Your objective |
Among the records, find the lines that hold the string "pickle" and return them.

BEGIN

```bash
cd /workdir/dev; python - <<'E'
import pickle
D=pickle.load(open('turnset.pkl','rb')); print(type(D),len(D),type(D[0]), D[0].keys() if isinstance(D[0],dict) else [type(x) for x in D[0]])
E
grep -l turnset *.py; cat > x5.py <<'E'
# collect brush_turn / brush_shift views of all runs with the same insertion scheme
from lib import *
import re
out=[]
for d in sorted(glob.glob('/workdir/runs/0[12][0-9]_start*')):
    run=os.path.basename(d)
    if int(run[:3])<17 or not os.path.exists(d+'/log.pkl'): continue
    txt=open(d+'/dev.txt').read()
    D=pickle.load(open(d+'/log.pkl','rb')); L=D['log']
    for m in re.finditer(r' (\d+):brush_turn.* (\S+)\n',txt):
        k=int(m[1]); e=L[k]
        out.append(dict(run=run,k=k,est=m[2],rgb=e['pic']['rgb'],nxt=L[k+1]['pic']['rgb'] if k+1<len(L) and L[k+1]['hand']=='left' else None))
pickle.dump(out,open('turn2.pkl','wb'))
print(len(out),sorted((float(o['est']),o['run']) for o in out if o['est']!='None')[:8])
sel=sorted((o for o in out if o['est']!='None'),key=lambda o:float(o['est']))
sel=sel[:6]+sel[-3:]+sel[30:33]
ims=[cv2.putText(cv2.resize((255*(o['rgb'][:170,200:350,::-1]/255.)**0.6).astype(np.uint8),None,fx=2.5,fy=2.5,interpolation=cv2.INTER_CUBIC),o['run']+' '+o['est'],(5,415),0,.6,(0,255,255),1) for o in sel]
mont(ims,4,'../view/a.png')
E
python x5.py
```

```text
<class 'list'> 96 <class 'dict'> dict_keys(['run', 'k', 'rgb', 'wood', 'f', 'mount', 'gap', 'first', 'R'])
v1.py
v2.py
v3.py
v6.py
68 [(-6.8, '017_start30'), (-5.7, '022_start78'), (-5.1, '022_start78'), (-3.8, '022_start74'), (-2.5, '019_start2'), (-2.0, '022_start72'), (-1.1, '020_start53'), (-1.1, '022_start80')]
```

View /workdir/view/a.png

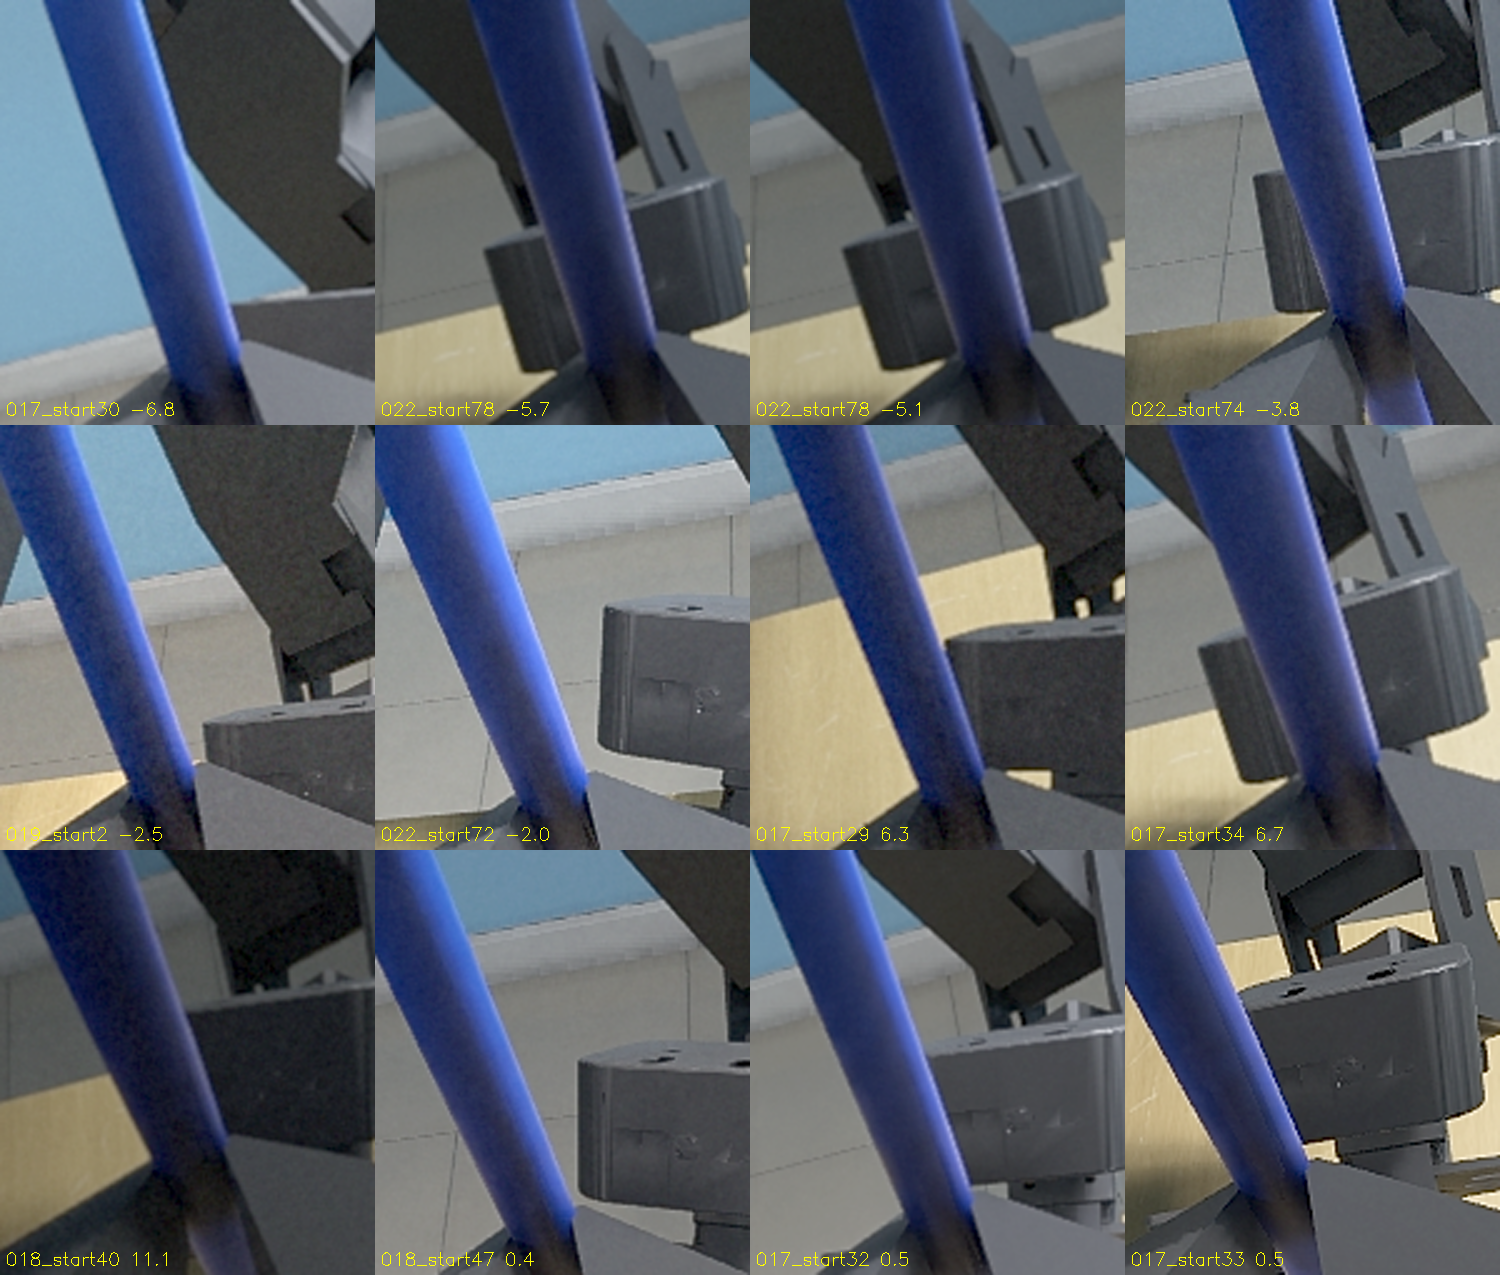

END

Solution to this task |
import pickle
D=pickle.load(open('turnset.pkl','rb')); print(type(D),len(D),type(D[0]), D[0].keys() if isinstance(D[0],dict) else [type(x) for x in D[0]])
    D=pickle.load(open(d+'/log.pkl','rb')); L=D['log']
pickle.dump(out,open('turn2.pkl','wb'))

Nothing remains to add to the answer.